Mrs. Leitzel, in her turn, would relate to her by the hour anecdotes of her past life, some of which proved very illuminating to Margaret as to the Leitzel characteristics, and gave her much food for thought.
"I used to have so afraid to be all alone—I can't tell you what it is to me to feel so safe like what I do now, with this here kind Miss Wenreich takin' care of me; and not bein' afraid to take a second cup of tea when I feel fur it; because now when my tea is all, I kin buy more; and havin' no fear of freezin' to death if my wood gets all fur me and I not able to go out and chop more; and not being forced any more to eat only just what would keep me alive. To have now full and plenty and to feel safe and at peace—and to have you to love me! And the dear babies!
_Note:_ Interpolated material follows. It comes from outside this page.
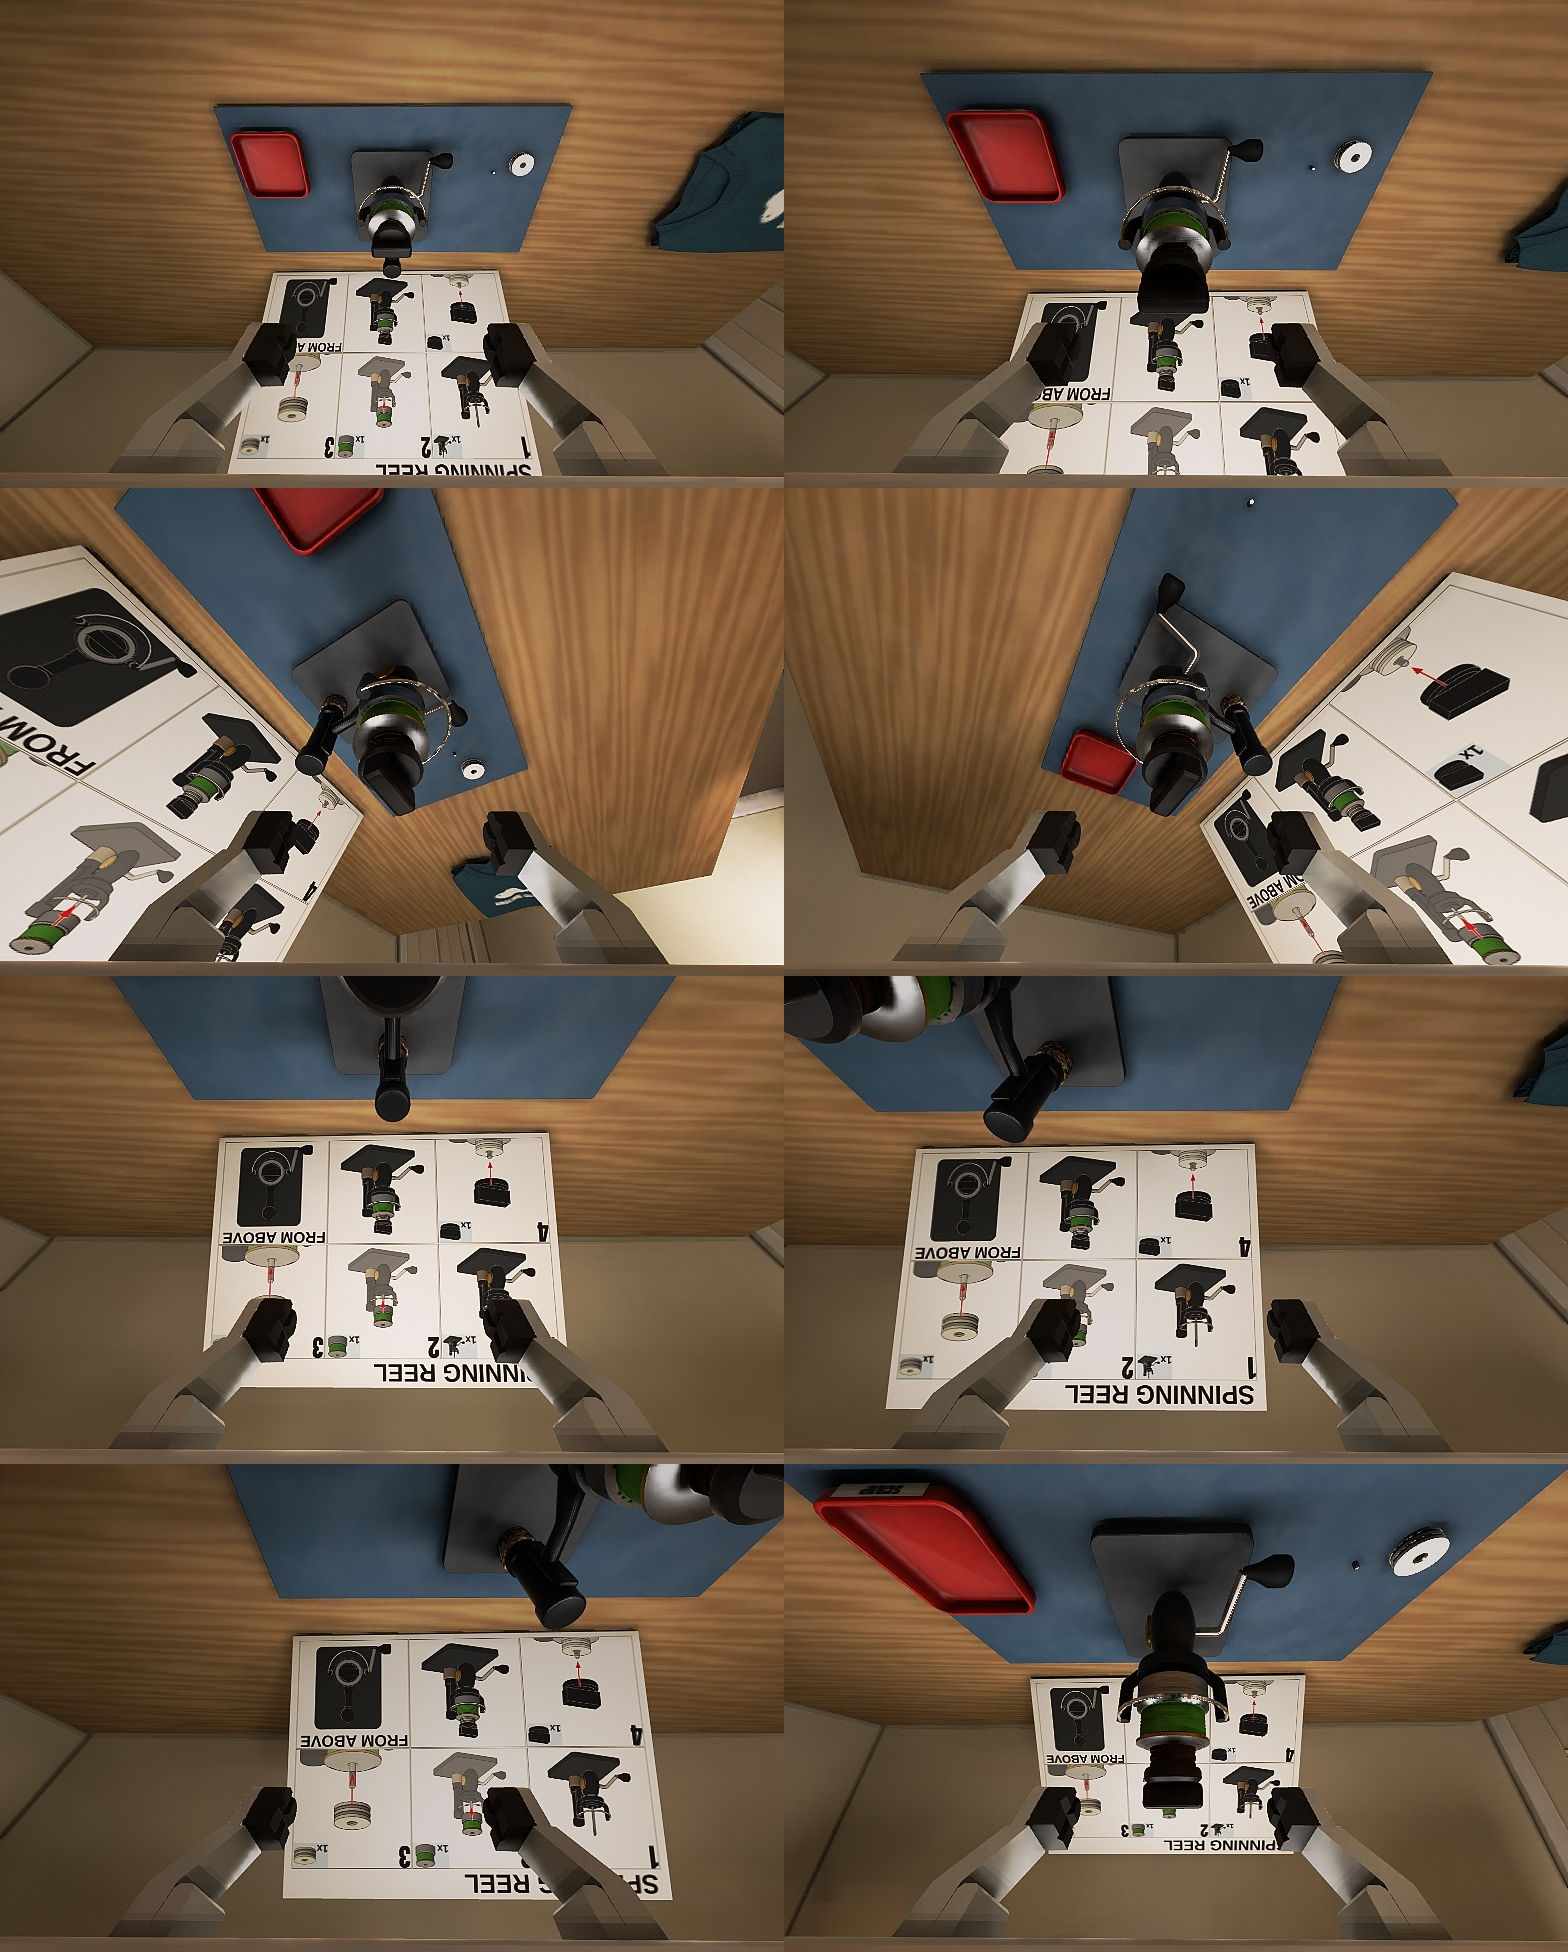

"One day, my dear, sich a sharper come to my house out there in the country and he says, 'Where's your husband at?' Well, he looked so wicked (fur all, he was nice dressed) that I didn't say to him, 'I'm a widow, my husband ain't livin'!' I had so afraid if he knowed I was alone, he might do me somepin. So I sayed, 'You kin tell me your business, I'm the same as Mister.' 'You run things and handle the money, do you?' he ast me. 'Well, then, I want you to give some fur to buy Bibles fur the poor.' I said I didn't have no money to spare, but I had an exter Bible I could give him. I knowed well enough he was a sharper, but I thought mebby my old Bible might do him some good. So I offered it to him. But he said the Lord didn't want no second-hand stuff fur His poor. 'You're not a Christian,' he said, 'if you won't give any to buy new Bibles fur the poor.' And Margaret, he looked so ugly, I had so afraid of him, I shook all over; but I purtended to call Mister, and him dead near twenty years. Well, but at that, the sharper took hisself off! Goodness knows what he might of done at me if I hadn't of purtended to call Mister! Ain't? Well," she drew a long sigh, "them worryin' days is all over now, thanks to you, my dear. It's as Danny says: I'd be in the poorhouse if it hadn't of been fur you."
Margaret often marvelled, as she found herself deriving the keenest pleasure from old Mrs. Leitzel's happiness and deep content, how the Leitzels could so blindly miss, in their selfish materialism, the true sources of joy in life.